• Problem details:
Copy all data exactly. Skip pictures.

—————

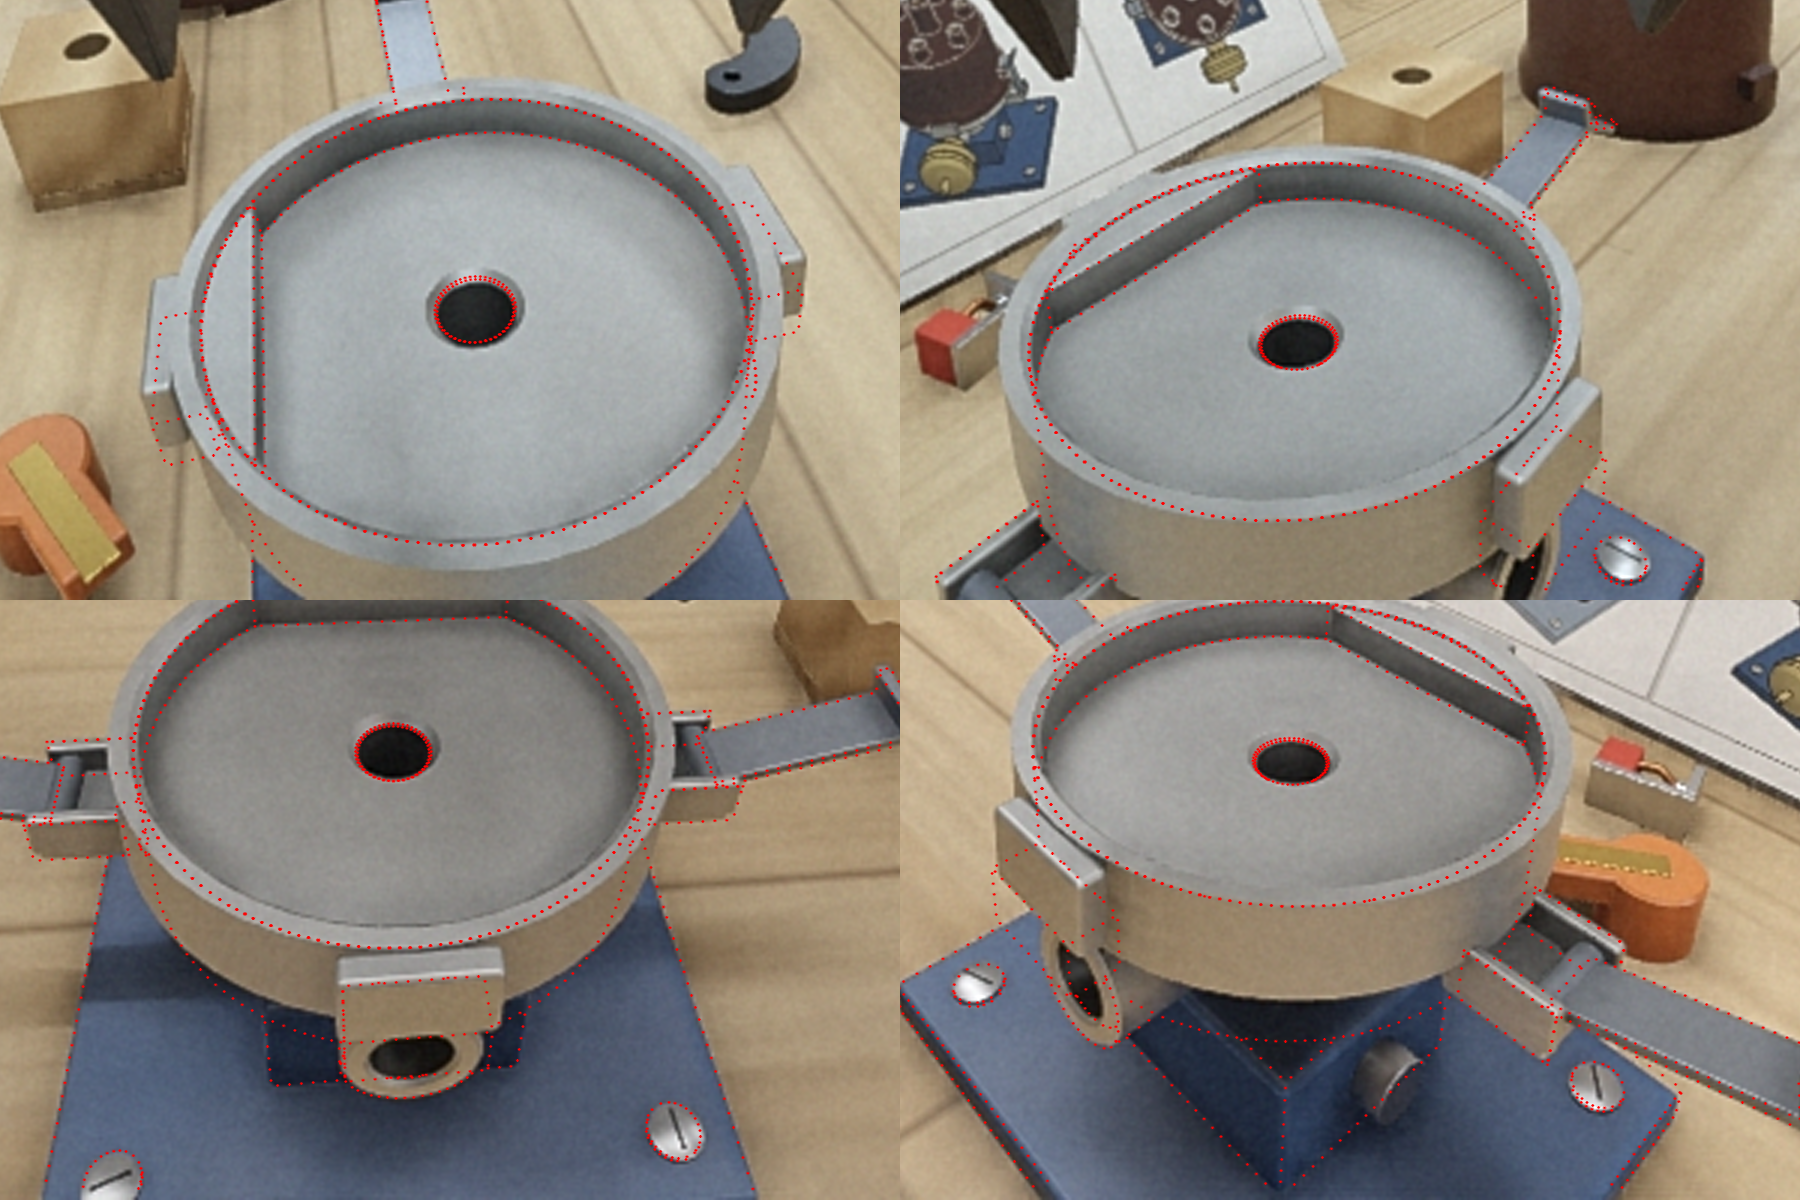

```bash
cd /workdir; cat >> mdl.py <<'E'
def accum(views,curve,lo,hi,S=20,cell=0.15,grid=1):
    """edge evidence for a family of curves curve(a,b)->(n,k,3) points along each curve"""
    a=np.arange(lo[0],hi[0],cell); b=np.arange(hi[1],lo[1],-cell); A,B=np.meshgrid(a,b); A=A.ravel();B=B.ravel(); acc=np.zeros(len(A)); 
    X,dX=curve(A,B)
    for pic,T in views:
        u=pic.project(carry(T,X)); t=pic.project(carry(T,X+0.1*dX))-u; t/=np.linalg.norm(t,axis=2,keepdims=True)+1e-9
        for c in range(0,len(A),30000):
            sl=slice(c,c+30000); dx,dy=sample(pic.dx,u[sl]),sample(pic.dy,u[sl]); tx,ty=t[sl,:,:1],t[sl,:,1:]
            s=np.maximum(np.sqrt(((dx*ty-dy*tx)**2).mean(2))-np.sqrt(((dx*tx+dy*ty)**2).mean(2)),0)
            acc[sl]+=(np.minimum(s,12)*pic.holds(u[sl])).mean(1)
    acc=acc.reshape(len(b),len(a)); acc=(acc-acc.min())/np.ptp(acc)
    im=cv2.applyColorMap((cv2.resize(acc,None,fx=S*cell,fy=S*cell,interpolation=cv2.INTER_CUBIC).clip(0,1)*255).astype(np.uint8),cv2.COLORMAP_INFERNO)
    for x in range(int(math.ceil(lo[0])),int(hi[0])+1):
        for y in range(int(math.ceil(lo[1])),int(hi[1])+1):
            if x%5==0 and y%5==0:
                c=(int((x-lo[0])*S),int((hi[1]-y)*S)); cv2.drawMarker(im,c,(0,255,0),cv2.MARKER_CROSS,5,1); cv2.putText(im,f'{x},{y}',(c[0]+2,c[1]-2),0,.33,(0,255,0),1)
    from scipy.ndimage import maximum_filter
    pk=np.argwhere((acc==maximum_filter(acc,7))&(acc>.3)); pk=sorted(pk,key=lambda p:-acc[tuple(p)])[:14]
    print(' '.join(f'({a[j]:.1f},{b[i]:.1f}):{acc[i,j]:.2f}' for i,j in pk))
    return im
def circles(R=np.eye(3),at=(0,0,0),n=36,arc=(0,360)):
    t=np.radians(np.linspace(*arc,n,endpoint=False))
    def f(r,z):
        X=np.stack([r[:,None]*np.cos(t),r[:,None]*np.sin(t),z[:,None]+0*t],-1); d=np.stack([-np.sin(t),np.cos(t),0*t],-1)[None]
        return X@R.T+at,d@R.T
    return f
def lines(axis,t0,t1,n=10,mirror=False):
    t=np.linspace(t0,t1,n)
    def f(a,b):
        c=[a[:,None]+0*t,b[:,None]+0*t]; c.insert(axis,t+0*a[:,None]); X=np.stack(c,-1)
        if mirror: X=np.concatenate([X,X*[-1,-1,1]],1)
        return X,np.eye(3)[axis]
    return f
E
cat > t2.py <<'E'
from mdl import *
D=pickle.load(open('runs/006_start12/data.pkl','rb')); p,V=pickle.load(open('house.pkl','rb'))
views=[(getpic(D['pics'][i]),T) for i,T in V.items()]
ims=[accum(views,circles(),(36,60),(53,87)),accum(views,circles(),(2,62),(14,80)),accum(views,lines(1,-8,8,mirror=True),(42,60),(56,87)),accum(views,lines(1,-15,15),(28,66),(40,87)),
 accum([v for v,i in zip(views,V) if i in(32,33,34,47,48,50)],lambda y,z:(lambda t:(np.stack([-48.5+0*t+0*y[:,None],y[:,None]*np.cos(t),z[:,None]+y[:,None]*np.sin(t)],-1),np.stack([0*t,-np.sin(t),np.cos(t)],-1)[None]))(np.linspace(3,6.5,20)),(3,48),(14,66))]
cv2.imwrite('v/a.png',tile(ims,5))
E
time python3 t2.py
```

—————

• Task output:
```bash
cd /workdir; cat >> mdl.py <<'E'
def accum(views,curve,lo,hi,S=20,cell=0.15,grid=1):
    """edge evidence for a family of curves curve(a,b)->(n,k,3) points along each curve"""
    a=np.arange(lo[0],hi[0],cell); b=np.arange(hi[1],lo[1],-cell); A,B=np.meshgrid(a,b); A=A.ravel();B=B.ravel(); acc=np.zeros(len(A)); 
    X,dX=curve(A,B)
    for pic,T in views:
        u=pic.project(carry(T,X)); t=pic.project(carry(T,X+0.1*dX))-u; t/=np.linalg.norm(t,axis=2,keepdims=True)+1e-9
        for c in range(0,len(A),30000):
            sl=slice(c,c+30000); dx,dy=sample(pic.dx,u[sl]),sample(pic.dy,u[sl]); tx,ty=t[sl,:,:1],t[sl,:,1:]
            s=np.maximum(np.sqrt(((dx*ty-dy*tx)**2).mean(2))-np.sqrt(((dx*tx+dy*ty)**2).mean(2)),0)
            acc[sl]+=(np.minimum(s,12)*pic.holds(u[sl])).mean(1)
    acc=acc.reshape(len(b),len(a)); acc=(acc-acc.min())/np.ptp(acc)
    im=cv2.applyColorMap((cv2.resize(acc,None,fx=S*cell,fy=S*cell,interpolation=cv2.INTER_CUBIC).clip(0,1)*255).astype(np.uint8),cv2.COLORMAP_INFERNO)
    for x in range(int(math.ceil(lo[0])),int(hi[0])+1):
        for y in range(int(math.ceil(lo[1])),int(hi[1])+1):
            if x%5==0 and y%5==0:
                c=(int((x-lo[0])*S),int((hi[1]-y)*S)); cv2.drawMarker(im,c,(0,255,0),cv2.MARKER_CROSS,5,1); cv2.putText(im,f'{x},{y}',(c[0]+2,c[1]-2),0,.33,(0,255,0),1)
    from scipy.ndimage import maximum_filter
    pk=np.argwhere((acc==maximum_filter(acc,7))&(acc>.3)); pk=sorted(pk,key=lambda p:-acc[tuple(p)])[:14]
    print(' '.join(f'({a[j]:.1f},{b[i]:.1f}):{acc[i,j]:.2f}' for i,j in pk))
    return im
def circles(R=np.eye(3),at=(0,0,0),n=36,arc=(0,360)):
    t=np.radians(np.linspace(*arc,n,endpoint=False))
    def f(r,z):
        X=np.stack([r[:,None]*np.cos(t),r[:,None]*np.sin(t),z[:,None]+0*t],-1); d=np.stack([-np.sin(t),np.cos(t),0*t],-1)[None]
        return X@R.T+at,d@R.T
    return f
def lines(axis,t0,t1,n=10,mirror=False):
    t=np.linspace(t0,t1,n)
    def f(a,b):
        c=[a[:,None]+0*t,b[:,None]+0*t]; c.insert(axis,t+0*a[:,None]); X=np.stack(c,-1)
        if mirror: X=np.concatenate([X,X*[-1,-1,1]],1)
        return X,np.eye(3)[axis]
    return f
E
cat > t2.py <<'E'
from mdl import *
D=pickle.load(open('runs/006_start12/data.pkl','rb')); p,V=pickle.load(open('house.pkl','rb'))
views=[(getpic(D['pics'][i]),T) for i,T in V.items()]
ims=[accum(views,circles(),(36,60),(53,87)),accum(views,circles(),(2,62),(14,80)),accum(views,lines(1,-8,8,mirror=True),(42,60),(56,87)),accum(views,lines(1,-15,15),(28,66),(40,87)),
 accum([v for v,i in zip(views,V) if i in(32,33,34,47,48,50)],lambda y,z:(lambda t:(np.stack([-48.5+0*t+0*y[:,None],y[:,None]*np.cos(t),z[:,None]+y[:,None]*np.sin(t)],-1),np.stack([0*t,-np.sin(t),np.cos(t)],-1)[None]))(np.linspace(3,6.5,20)),(3,48),(14,66))]
cv2.imwrite('v/a.png',tile(ims,5))
E
time python3 t2.py
```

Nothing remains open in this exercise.